Torus doublings and chaotic amplitude modulations in a two degree-of-freedom resonantly forced mechanical system

This work studies the response of a weakly non-linear vibratory system with two degrees-of-freedom when the system is excited near resonance. The two linear modes are in 1:3 internal resonance. The asymptotic method of averaging and direct numerical integration are used to obtain the response of the system. Over a range of excitation frequencies and modal damping, the averaged equations in slow time are found to possess limit cycle solutions. These solutions undergo period doubling bifurcations to chaotic solutions. The averaging theory then implies the existence of amplitude modulated motions, the exact nature of modulations not being well defined. Numerical simulation of the original vibratory two degree-of-freedom system shows that the system does undergo amplitude modulated motions. For sufficiently large damping, only periodic modulations arise in the form of a 2-torus.
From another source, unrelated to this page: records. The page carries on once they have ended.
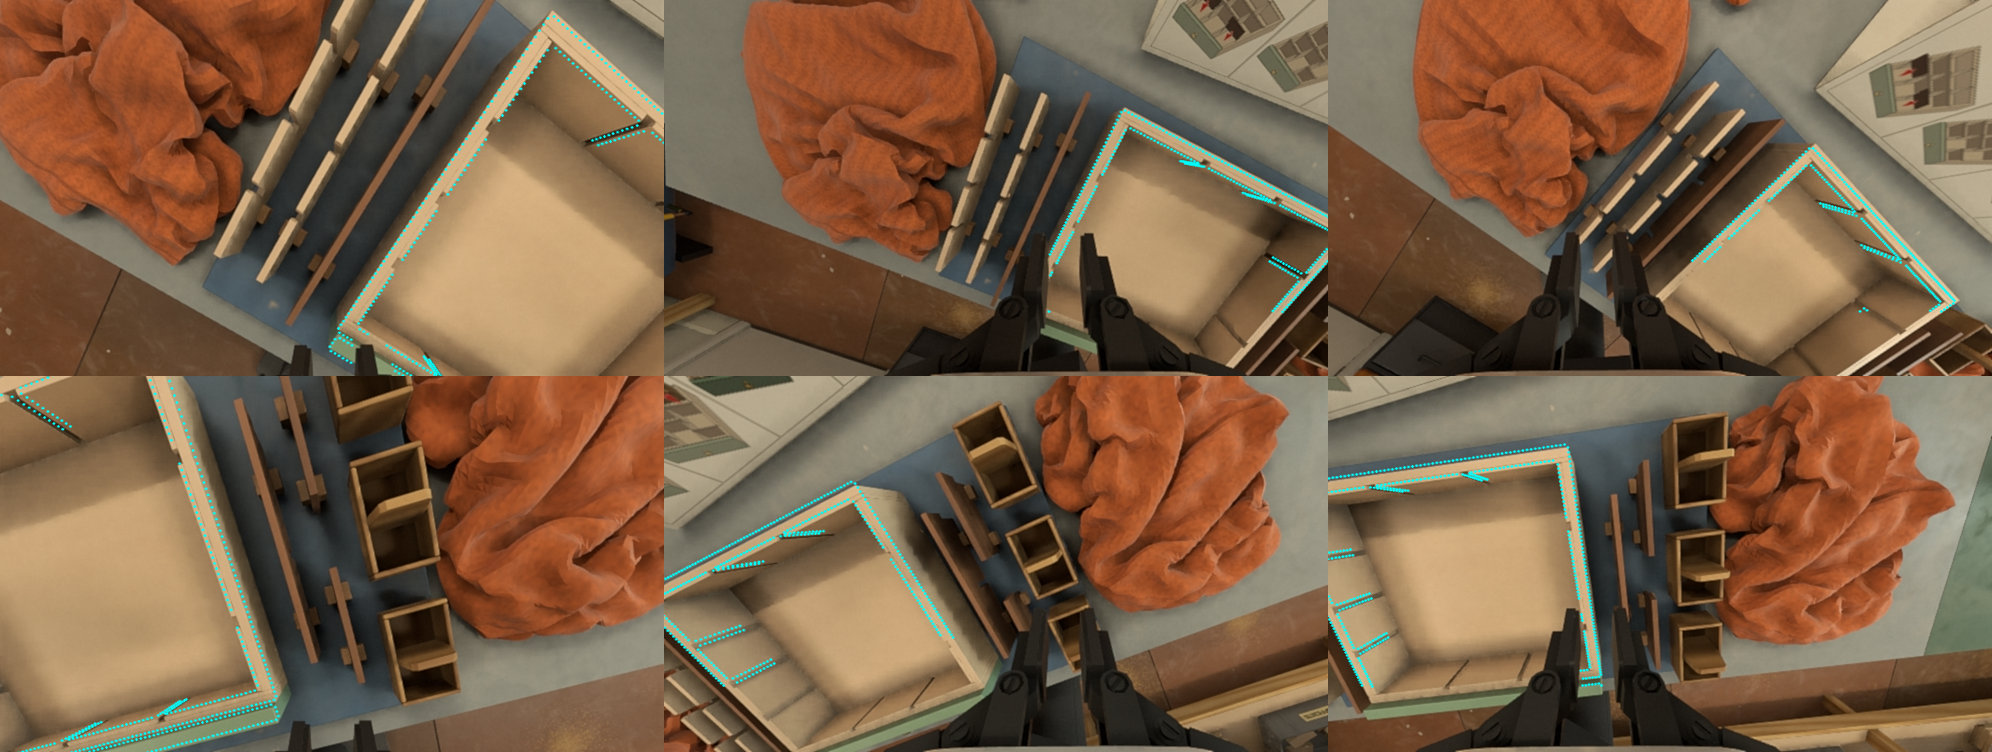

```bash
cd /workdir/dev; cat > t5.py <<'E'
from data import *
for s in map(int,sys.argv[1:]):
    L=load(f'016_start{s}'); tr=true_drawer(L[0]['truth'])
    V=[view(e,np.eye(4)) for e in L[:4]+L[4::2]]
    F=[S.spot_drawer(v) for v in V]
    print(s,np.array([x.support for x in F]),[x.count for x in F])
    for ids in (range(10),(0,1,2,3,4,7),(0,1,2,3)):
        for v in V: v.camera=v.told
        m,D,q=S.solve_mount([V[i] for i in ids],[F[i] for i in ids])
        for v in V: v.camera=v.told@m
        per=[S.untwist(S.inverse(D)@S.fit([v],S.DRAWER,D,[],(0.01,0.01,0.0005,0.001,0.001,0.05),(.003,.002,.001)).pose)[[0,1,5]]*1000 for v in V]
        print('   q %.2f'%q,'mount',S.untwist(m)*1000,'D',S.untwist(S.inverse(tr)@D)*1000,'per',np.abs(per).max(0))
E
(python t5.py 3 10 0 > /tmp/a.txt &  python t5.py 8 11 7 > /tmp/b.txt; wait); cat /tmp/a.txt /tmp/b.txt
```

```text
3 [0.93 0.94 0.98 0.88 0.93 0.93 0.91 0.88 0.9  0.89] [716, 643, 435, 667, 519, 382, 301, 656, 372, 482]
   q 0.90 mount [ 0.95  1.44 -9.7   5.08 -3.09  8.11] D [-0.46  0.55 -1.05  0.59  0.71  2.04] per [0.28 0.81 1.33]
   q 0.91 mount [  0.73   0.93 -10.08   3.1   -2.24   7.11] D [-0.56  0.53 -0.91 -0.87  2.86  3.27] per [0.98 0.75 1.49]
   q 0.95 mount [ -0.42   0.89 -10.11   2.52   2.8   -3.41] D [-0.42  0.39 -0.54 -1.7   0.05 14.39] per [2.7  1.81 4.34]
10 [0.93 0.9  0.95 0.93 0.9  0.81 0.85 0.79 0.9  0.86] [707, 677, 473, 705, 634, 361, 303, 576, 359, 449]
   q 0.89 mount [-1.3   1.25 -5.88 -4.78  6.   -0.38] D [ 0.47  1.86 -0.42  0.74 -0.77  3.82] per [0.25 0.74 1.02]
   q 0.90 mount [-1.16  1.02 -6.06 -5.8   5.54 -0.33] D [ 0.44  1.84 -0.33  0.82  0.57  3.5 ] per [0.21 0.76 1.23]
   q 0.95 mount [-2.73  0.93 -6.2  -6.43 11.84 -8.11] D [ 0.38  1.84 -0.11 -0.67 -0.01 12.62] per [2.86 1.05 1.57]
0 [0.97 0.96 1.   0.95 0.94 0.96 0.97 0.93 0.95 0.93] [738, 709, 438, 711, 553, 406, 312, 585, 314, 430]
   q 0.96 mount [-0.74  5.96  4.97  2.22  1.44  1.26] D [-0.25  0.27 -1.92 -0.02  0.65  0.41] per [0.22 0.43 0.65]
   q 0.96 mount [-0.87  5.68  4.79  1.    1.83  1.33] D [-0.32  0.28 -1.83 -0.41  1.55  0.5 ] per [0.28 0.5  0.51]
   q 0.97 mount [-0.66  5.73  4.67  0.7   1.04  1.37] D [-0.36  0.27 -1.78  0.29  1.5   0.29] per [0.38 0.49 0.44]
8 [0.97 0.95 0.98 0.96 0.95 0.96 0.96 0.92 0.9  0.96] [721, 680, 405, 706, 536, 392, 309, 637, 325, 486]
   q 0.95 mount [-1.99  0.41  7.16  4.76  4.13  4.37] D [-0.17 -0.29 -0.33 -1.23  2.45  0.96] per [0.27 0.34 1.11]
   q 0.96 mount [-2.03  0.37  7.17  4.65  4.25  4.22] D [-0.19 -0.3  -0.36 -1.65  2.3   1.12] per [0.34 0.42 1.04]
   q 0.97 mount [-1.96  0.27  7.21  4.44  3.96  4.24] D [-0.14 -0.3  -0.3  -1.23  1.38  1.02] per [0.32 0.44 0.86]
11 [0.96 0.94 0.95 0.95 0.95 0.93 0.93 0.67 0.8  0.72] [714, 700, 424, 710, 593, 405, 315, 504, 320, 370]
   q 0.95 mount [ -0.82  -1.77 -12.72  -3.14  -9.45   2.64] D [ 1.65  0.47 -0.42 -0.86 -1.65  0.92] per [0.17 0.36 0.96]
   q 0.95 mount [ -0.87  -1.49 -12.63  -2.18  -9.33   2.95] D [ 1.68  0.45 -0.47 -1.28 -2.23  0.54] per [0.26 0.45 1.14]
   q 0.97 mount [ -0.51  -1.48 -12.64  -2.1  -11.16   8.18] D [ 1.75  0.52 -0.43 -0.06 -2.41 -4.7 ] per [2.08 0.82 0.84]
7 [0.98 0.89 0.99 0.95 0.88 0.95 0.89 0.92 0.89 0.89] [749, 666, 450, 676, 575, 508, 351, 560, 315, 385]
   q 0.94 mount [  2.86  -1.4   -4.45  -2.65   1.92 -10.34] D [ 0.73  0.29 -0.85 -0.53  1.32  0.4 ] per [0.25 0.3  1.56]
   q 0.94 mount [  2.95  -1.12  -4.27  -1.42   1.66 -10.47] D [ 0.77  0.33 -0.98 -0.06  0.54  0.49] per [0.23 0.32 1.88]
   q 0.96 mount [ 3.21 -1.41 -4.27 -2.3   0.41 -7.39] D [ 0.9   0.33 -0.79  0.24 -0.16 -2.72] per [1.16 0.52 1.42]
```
For lower damping, the 2-torus can undergo doubling and ultimate destruction to result in a chaotic attractor. Poincare sections of steady state solutions are used to characterize the various types of amplitude modulated motions.

Asymptotic techniques and complex dynamics in weakly non-linear forced mechanical systems

The applicability of asymptotic techniques and their ability to predict complex dynamical motions in weakly non-linear forced mechanical systems is investigated. The basic theorems in the method of averaging and integral manifolds are reviewed. A two degrees-of-freedom system, representing one mode truncation of general non-planar equations of a harmonically excited string, is used as the example. It is shown that the averaged equations, for small enough damping, possess non-planar constant solutions which become unstable and give rise to limit cycles, period-doublings, and isolated periodic solutions, as well as chaotic attractors. The truncated string equations are also directly integrated for small forcing amplitudes. There are non-planar periodic responses that bifurcate into amplitude-modulated motions on a two-torus. Changes in damping and frequency detuning result in torus-doubling, coexisting torus branches, and merging as well as destruction of the torus, leading to chaotic amplitude modulations. The bifurcation values of parameters are found to exhibit a scaling behavior and the results of averaged equations are found to be in qualitative agreement with the actual response.